How to Calculate Earnings per Share (EPS)

This is the king of growth measures. Earnings per share, sometimes called EPS, takes what a company earned and divides it by the number of stock shares outstanding. It’s the last thing listed on a company’s income statement, the famous bottom line that everybody lives and dies for. Earnings per share is usually reported for either last quarter or last year. Analysts project future earnings, too.

Say Mister Magazine’s earnings were $4,500 last quarter and there were 10 shares of stock outstanding. Mister Magazine’s earnings per share would be $450. That’s quite high. In real life, earnings per share tend to fall between $1 and $5 with occasional spikes to $ 10 or $20. But they can be anything, and they go nega­tive when the company loses money.

earnings-per-share

The real problem with earnings per share is that it’s subject to manipulation and market pressure. Every company knows that investors examine earnings. Every company wants to report the biggest earnings number possible. So different companies use different accounting methods and complex formulas to take into consideration their specific situation.

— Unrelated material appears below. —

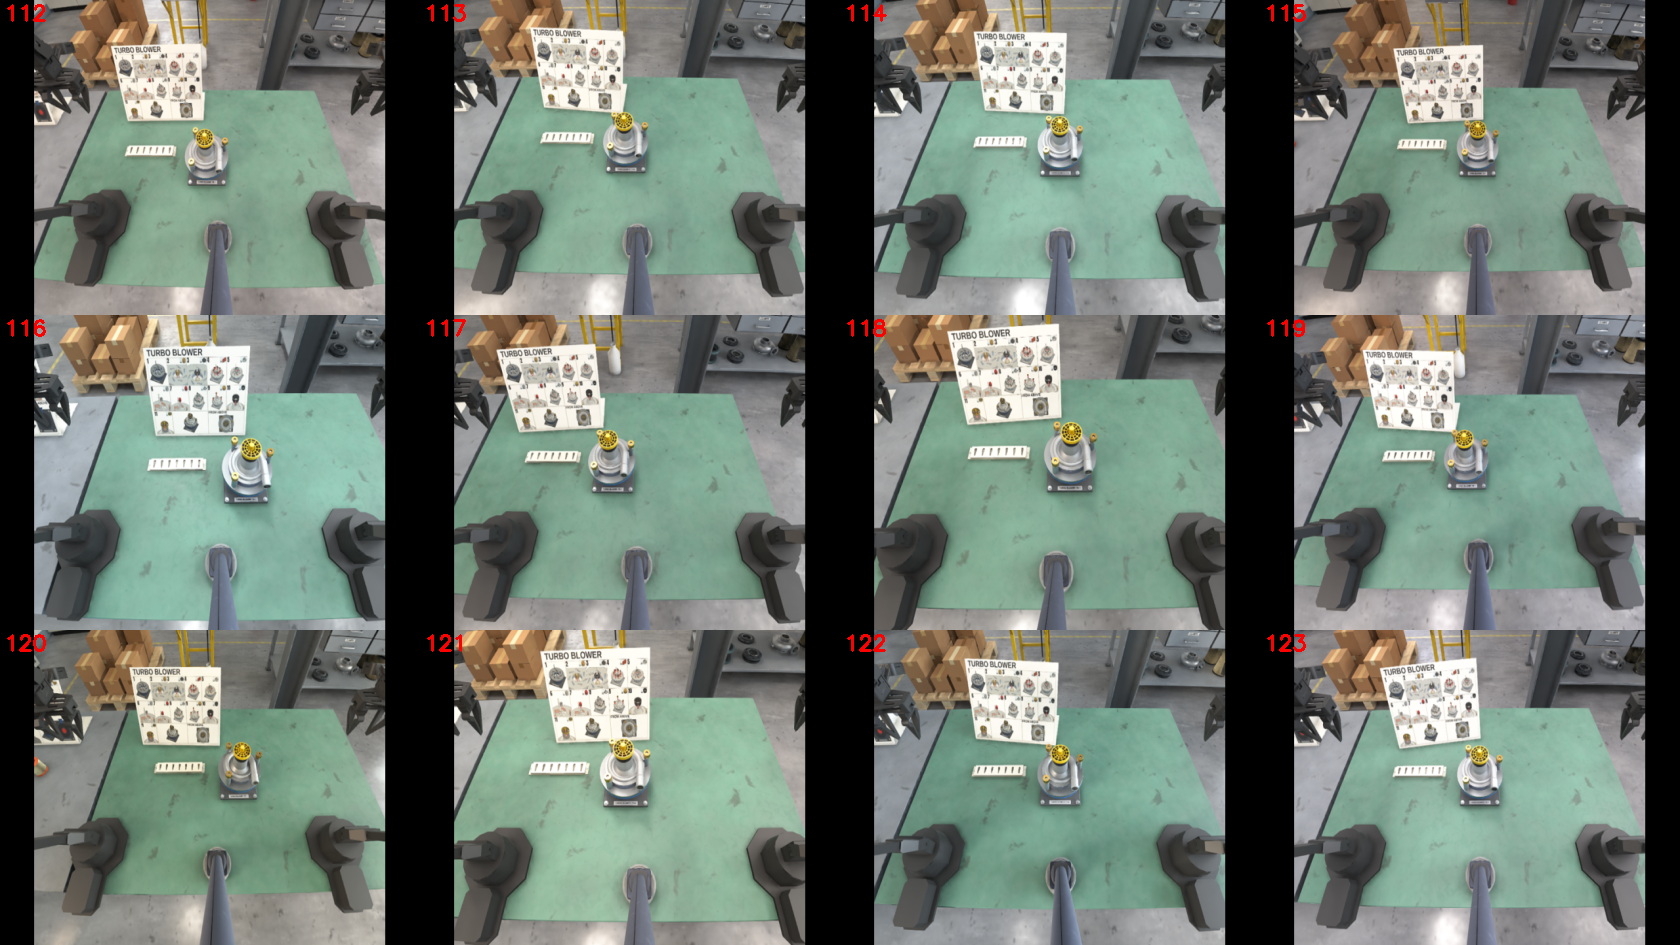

Some companies deduct the dividends paid to preferred stock holders while other compa­nies don’t issue preferred stock; some companies need to worry about investments that can be converted to common stock while other companies don’t; and every company chooses its own pace to depreciate equipment. Sometimes earnings are affected by market conditions beyond a company’s control. For instance, the cost of goods sold fluctuates as market conditions change. A computer company might sell the same computer model all year long. But if the price of memory goes up, so does the company’s cost of building computers. You definitely don’t want to know the details of how every company determines its earnings, but you should at least be aware that this is not a cut-and-dried number. It’s subject to manipulation and market pressure.

This oft-forgotten tidbit about earnings became headline news in 2001 and 2002. Enron and WorldCom misstated earnings and declared bankruptcy when reporters uncovered the fraud. Salomon Smith Barney telecom analyst Jack Grubman had frequently described WorldCom in his research reports as a “must own” stock, providing another example of full-service brokerage advice you can live without. Enron and WorldCom became delisted penny stocks. You would have lost every dollar that fol­lowed Grubman’s advice.

Earnings per share remains a useful measurement. The bigger the number, the better. It doesn’t take a mental giant to see why. The more a company earns, the more successful it is and the more desirable it becomes to investors. That should make the stock price rise. If the company’s earnings per share increases quarter after quarter at a faster rate, that’s called earnings momentum or earnings acceleration and is a popular way of identifying solid growth companies. Some of the best-performing mutual fund managers use momentum investing to choose their stocks. I’ve heard investors say they’re searching for “the big mo,” referring to a hidden company with incredible earnings momentum.

Quarterly reports from a company showing either higher or lower earnings per share than expected are called earnings sur­prises. They often cause a stock to rise or fall sharply. Analysts study surprises carefully, hoping to spot a trend early.